Она встает и прижимает лицо к иллюминатору. В плотном воздухе веет разложением, то ли так пахнут цветы, то ли запах тины смешивается с кисло-сладким запахом ананасов, которыми нагружен пароход…

Страх проходит. Красный свет сигнального фонаря виден с постели, и под его магическим воздействием она снова засыпает.

Чего ждут от путешествия?

Она проверяет себя, прислушивается, копается в себе, но ничего не находит. Если насторожиться до крайности, можно выискать легкую боль. Кровь стала ее навязчивой идеей. Вовремя, с задержкой, задержка затянулась; она опять пересчитывает дни, положив руку на живот. Знает, что ошибается, и хочет оказаться правой. Да нет, вряд ли, разве мало естественных помех: перемена климата и привычного образа жизни, бегство, воспоминания, разве не способны они оплодотворять? Задержка объясняется самыми обычными причинами, она переволновалась, ее слегка лихорадит, очень скоро все опять войдет в колею.

Ослепительно-яркое утро, и она вдруг чувствует неудобство в груди, раздавленная невыносимой тяжестью давящей жары, лежа ничком на постели, она думает, может быть, грудь со вчерашнего дня увеличилась и поэтому ей так неудобно. Она торопится в душ, надеясь смыть следы ночного кошмара. Она смывает с себя сон. Мочит длинные спутавшиеся волосы, хотя от реки несет тиной и воду наверняка качают прямо из реки, но она долго моет их шампунем, потом полощет, рассматривает загоревшее тело в зеркале над раковиной; упругое, худое, оно не кажется ей красивым, даже покрытое загаром, хотя цвет кожи ей нравится, он роднит ее со зверями и джунглями.

В иллюминатор видно, что пароход плывет по-прежнему. По правому борту, куда смотрит ее каюта, — вода и рябь на воде, больше ничего. Рано. Только семь часов утра, а солнце уже безжалостно поджаривает металлический бок парохода. Захотелось есть. Чуть-чуть. Скорее захотелось кофе. Она поднимается на палубу. В коридоре, пока шла, и на лесенке — ни души. Противный помощник, который показывал ей каюту и приветствовал пассажиров, к счастью, не встретился.

На носу уже полно народу, сидят на пластмассовых стульях, стоят, опершись о борт. Берег видится полоской темного тумана. Остановка сегодня только вечером, если она хорошо запомнила расписание. В окошке бара она заплатила за чашку кофе и слоеный пирожок. Буфетчик не слишком-то словоохотлив, смотрит хмуро. Она садится поближе к воде, под большой тент, который дает хоть какую-то тень, и внезапно улыбается, радуясь чуду своего одинокого завтрака на свежем воздухе посреди Ориноко.
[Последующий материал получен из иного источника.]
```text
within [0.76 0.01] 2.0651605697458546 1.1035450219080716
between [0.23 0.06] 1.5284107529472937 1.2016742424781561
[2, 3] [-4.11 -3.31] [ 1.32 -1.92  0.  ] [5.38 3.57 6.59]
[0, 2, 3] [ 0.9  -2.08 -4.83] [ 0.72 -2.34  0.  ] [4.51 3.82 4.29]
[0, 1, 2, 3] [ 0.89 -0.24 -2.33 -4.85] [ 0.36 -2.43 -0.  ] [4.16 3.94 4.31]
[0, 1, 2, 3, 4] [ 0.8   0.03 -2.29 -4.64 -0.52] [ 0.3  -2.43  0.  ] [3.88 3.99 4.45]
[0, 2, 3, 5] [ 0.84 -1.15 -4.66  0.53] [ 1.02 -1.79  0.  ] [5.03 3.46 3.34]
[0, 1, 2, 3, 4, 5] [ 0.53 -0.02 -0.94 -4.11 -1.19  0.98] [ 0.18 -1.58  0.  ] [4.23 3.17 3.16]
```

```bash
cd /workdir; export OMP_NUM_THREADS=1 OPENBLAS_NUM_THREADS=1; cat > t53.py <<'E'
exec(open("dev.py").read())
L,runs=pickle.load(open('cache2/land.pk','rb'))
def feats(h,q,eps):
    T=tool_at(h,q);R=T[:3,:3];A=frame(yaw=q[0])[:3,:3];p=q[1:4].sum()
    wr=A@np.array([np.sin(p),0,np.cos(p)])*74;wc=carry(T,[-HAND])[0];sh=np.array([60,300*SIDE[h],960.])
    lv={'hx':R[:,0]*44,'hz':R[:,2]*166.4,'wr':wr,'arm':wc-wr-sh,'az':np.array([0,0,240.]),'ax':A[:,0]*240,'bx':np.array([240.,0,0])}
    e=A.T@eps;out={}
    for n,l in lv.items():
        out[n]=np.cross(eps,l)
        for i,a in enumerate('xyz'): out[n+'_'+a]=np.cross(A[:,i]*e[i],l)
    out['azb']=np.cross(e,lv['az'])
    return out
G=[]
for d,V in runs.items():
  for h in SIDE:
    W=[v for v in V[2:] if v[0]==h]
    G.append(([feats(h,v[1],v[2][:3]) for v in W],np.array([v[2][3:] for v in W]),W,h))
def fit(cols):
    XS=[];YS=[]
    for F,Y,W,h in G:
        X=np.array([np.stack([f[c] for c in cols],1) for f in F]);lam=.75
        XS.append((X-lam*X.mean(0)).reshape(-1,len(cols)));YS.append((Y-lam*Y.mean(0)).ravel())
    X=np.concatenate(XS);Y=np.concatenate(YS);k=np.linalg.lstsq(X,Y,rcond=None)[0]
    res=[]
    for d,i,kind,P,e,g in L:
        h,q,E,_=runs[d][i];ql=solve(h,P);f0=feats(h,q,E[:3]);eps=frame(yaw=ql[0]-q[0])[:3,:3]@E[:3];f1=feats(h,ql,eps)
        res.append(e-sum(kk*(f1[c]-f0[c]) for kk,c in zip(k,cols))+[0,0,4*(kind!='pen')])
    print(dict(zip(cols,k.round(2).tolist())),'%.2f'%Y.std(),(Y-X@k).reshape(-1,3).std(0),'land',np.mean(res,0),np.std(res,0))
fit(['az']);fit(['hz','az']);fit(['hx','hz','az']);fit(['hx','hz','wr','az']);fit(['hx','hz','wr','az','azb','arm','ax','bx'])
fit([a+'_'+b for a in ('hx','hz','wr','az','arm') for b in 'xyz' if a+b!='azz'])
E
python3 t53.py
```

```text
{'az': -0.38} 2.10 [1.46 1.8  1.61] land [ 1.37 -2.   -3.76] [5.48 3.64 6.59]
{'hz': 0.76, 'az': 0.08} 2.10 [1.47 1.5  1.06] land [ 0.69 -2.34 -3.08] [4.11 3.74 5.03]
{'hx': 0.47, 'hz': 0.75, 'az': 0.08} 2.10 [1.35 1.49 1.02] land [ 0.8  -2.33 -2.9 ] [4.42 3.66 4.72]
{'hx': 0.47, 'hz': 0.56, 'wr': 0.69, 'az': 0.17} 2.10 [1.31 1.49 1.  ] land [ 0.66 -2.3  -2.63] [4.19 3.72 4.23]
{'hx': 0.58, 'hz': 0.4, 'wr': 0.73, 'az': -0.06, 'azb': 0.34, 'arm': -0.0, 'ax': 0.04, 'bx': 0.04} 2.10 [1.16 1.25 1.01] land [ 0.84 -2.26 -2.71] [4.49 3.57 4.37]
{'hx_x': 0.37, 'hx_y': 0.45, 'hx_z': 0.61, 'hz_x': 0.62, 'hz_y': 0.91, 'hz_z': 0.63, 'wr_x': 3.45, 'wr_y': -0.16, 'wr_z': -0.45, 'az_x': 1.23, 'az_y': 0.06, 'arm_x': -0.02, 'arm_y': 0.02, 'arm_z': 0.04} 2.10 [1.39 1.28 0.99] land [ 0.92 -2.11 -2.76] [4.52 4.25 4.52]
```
Длинный рудовоз скользит рядом с ними, их разделяет несколько кабельтовых, крошечные черные птички вьются над палубой, клюя крошки, которые бросают им пассажиры. Никто не будет надоедать ей, никто не нарушит ее одиночества, она такая же пассажирка, как все, а берег мало-помалу приближается, маня чудесной зеленой саванной.